6. Separate your feelings and well-being.
It’s great to be empathetic towards your friend. But work on not getting influenced by their emotional or mental state of being.
Learn to accept and reciprocate support in times of need but do not try to control or overrule your friend’s decisions. In codependent friendships, it is common for one friend to feel that they know what is best. Let them make decisions and mistakes and learn to do the same for yourself.
Dealing with codependency in friendships is difficult, you will feel very conflicted and even guilty at times. It’s important to stick to the boundaries you set for yourself, in the long run, this will help your friendship grow stronger and healthier. It is advised to connect to a professional codependency counselor who can give you the support and guidance you will need during this time.
How does Online codependency counseling near me work?

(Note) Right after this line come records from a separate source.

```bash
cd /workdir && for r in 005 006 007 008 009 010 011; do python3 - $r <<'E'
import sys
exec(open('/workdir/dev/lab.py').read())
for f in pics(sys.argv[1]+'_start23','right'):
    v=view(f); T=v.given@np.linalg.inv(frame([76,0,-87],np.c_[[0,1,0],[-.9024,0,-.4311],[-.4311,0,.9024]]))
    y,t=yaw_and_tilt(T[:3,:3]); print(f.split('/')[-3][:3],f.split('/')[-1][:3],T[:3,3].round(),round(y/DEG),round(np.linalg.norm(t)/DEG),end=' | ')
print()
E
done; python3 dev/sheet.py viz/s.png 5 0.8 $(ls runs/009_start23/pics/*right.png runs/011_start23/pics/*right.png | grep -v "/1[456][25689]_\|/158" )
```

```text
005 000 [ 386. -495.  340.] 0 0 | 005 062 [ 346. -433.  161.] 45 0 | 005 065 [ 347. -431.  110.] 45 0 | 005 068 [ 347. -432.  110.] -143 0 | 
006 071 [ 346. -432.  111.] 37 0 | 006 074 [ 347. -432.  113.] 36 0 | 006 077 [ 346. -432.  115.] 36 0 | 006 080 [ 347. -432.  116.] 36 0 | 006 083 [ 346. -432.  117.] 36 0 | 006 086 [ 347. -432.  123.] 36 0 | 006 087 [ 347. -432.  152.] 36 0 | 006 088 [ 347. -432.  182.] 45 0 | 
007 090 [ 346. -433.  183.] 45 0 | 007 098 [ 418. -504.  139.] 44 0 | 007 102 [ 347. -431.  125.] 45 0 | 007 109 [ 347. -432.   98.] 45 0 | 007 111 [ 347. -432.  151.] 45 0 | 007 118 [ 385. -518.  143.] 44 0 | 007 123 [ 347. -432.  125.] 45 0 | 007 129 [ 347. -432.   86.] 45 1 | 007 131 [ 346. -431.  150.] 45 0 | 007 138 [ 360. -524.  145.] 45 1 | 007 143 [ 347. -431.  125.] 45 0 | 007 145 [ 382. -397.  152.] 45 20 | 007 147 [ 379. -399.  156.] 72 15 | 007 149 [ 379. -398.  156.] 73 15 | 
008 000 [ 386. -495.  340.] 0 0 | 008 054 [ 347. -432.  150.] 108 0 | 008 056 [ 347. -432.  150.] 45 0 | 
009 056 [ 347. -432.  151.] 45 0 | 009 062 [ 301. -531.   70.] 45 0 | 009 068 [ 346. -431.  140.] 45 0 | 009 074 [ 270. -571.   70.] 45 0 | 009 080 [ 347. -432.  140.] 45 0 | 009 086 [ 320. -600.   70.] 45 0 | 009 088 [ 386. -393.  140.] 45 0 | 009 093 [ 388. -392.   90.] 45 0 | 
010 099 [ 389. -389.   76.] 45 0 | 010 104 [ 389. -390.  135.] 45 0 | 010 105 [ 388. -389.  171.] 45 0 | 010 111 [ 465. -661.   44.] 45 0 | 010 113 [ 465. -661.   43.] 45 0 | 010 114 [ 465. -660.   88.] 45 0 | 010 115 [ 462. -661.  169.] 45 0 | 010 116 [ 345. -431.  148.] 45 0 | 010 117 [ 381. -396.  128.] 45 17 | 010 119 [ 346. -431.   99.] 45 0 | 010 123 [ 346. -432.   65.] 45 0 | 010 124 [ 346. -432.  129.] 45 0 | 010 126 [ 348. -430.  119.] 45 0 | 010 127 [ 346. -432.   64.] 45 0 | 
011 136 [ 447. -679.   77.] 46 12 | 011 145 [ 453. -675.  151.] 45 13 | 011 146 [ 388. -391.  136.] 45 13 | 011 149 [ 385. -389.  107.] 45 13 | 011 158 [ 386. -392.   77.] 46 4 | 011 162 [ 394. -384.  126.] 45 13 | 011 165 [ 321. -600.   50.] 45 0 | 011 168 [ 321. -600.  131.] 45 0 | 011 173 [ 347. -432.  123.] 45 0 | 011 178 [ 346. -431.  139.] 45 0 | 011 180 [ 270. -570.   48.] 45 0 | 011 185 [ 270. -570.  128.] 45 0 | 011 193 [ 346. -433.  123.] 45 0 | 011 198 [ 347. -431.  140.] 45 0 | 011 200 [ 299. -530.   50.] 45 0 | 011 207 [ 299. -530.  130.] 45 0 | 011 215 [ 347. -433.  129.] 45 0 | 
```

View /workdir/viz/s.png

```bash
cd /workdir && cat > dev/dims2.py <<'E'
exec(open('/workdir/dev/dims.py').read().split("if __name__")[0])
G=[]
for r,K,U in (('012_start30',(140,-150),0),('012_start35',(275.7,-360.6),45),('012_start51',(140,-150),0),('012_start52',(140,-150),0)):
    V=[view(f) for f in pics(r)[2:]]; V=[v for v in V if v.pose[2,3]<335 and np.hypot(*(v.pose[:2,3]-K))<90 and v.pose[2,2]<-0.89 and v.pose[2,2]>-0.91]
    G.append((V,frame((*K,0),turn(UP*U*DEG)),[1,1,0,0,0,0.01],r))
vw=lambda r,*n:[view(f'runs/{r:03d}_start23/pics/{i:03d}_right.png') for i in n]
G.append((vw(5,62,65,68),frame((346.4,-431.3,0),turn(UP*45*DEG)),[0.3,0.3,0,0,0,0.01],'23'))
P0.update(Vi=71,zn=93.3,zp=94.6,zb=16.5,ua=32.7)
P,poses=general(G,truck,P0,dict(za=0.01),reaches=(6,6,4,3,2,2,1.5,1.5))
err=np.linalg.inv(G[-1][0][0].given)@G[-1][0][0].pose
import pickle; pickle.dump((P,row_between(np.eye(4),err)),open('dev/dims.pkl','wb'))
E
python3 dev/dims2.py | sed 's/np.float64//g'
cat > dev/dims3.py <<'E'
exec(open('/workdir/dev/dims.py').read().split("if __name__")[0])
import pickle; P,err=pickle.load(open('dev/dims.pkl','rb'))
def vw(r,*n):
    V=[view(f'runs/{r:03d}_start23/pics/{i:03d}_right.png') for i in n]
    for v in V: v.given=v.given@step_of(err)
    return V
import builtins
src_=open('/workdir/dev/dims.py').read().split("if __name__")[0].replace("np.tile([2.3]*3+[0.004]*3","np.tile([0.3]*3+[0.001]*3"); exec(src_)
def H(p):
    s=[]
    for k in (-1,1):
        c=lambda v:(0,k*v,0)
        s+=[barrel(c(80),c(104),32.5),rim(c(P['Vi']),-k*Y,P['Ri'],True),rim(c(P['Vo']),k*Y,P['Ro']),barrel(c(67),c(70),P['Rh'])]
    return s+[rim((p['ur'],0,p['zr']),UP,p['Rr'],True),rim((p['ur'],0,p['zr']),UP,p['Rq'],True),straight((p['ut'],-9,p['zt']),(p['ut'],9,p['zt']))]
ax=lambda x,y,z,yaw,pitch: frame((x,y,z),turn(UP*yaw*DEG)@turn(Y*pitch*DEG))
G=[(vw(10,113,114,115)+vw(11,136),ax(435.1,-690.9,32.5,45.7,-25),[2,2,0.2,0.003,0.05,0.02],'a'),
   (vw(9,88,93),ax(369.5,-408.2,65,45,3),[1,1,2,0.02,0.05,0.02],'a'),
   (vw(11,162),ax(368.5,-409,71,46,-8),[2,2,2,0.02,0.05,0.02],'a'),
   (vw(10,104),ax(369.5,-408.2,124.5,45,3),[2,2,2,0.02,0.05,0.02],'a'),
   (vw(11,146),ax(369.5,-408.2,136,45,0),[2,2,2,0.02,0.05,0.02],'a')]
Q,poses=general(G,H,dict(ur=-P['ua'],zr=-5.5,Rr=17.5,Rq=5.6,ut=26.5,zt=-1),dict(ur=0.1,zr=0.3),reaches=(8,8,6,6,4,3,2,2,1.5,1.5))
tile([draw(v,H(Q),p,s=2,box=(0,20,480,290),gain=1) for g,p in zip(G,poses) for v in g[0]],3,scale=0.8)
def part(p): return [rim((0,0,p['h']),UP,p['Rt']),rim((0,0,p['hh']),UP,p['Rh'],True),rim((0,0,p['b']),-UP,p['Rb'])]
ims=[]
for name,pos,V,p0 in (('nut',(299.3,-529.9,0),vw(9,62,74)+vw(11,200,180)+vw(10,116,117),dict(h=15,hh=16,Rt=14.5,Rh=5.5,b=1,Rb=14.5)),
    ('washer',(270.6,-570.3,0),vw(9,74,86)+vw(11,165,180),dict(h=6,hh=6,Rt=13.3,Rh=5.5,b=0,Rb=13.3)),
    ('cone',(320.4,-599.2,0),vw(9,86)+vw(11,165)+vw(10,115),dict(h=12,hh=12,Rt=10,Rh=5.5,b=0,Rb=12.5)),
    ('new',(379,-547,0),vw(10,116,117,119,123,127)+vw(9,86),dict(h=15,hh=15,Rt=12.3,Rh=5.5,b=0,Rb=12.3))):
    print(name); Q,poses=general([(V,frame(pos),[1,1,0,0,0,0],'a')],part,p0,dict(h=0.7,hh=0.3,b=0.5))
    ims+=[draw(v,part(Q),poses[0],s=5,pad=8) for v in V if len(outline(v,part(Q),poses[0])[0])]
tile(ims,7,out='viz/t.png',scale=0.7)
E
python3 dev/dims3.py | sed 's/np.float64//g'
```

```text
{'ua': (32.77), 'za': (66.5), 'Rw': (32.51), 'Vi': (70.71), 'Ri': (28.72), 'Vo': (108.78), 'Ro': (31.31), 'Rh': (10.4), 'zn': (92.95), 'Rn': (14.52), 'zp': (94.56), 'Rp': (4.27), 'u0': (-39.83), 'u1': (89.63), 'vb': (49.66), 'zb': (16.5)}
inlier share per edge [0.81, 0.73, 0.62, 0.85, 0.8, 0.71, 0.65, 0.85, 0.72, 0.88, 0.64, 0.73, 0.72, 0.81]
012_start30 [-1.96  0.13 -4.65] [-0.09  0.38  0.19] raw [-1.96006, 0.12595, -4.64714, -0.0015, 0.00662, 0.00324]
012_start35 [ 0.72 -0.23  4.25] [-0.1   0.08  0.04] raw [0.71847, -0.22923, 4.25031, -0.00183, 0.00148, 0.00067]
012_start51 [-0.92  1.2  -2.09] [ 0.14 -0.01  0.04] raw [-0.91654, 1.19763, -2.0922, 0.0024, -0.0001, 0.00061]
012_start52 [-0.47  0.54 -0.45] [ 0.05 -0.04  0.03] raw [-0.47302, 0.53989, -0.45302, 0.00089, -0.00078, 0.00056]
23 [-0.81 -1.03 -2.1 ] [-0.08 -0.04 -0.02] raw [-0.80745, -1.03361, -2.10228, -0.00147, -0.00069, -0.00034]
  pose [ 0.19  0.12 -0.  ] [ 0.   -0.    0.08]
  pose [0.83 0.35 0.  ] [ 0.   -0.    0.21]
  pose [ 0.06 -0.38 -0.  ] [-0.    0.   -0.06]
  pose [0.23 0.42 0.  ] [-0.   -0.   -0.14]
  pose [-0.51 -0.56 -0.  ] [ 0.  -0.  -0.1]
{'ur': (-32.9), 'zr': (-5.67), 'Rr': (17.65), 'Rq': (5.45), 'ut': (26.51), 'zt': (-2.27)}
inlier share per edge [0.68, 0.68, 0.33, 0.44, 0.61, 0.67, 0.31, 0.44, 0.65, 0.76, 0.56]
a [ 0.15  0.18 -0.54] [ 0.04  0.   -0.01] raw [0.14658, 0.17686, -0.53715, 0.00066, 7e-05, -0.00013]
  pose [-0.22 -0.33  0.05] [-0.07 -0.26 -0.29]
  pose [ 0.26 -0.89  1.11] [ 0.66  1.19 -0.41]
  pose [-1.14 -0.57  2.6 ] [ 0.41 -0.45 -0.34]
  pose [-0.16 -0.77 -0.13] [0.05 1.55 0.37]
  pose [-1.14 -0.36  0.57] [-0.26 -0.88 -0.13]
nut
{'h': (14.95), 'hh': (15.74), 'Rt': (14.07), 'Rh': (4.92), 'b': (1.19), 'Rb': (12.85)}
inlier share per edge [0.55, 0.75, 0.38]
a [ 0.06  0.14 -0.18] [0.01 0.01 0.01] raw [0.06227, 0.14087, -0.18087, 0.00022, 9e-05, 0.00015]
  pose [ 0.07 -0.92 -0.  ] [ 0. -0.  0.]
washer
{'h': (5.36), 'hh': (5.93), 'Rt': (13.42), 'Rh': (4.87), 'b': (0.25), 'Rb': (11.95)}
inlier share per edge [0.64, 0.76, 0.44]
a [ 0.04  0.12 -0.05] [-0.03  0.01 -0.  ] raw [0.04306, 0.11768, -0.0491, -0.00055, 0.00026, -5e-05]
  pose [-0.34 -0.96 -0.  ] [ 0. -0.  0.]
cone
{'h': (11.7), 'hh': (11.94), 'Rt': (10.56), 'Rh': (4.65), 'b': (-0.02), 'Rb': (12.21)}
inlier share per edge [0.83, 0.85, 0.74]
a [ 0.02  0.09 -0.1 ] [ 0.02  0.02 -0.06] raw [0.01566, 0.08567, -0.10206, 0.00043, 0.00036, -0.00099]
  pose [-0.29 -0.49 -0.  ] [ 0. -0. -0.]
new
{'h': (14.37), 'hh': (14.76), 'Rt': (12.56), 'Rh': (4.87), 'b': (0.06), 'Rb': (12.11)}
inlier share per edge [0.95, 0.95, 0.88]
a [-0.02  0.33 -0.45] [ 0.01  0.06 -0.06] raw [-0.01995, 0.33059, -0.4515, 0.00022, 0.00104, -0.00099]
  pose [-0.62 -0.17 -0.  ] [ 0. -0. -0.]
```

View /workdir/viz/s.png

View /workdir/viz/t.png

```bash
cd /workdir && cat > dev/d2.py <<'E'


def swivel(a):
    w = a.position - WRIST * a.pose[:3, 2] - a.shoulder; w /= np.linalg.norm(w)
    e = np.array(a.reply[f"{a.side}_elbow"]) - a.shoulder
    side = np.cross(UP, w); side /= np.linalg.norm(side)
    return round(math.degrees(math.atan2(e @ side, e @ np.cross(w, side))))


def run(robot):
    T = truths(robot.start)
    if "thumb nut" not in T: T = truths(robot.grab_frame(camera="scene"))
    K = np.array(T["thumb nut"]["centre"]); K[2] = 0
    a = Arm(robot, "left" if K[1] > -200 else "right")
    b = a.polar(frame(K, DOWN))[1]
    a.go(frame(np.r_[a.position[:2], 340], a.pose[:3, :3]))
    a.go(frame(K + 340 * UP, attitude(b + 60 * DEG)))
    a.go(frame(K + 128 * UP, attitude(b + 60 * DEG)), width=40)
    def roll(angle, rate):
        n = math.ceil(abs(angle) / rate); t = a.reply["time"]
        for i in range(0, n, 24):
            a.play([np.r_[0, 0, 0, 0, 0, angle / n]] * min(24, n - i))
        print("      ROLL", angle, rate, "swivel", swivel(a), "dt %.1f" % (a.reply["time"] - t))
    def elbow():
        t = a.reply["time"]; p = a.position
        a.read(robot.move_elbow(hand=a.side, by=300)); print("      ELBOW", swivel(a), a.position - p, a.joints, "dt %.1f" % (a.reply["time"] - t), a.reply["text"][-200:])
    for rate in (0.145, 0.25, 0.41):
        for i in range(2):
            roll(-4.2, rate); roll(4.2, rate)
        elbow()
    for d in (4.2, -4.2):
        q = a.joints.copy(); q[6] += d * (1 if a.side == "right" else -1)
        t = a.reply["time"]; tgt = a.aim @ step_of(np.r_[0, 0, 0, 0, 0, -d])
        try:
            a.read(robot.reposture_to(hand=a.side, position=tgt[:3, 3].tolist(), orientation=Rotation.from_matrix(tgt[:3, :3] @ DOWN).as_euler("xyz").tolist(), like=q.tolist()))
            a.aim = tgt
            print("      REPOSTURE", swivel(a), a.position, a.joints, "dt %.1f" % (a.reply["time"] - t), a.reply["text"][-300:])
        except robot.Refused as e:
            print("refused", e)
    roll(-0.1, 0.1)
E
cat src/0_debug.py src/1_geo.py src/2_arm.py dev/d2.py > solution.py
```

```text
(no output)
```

With online codependency counseling, you have the option of choosing a counselor that you are most comfortable with and can relate to. BetterHelp offers professional, private, and effective online sessions that you can plan and schedule based on your availability. You have direct access to your codependency counselor, so in times of need, they are there for you. Conduct therapy your way, his phone call, video call, or live chat. You are entirely in control of your journey of codependency counseling.
How will Online codependency counseling near me improve my life?
When dealing with codependency in friendships, it is normal to feel conflicting or confusing emotions. Especially when setting boundaries with a codependent friend. During this time, it is helpful to have the support and guidance of a professional. Through online codependency counseling, you are allowing yourself to learn, heal and overcome. As a result, not only will you become a stronger, more confident, and self-secure individual, but you will be able to help those around you.
Codependency counseling can help you save a friendship with codependency, and develop a stronger, healthier, and long-lasting friendship.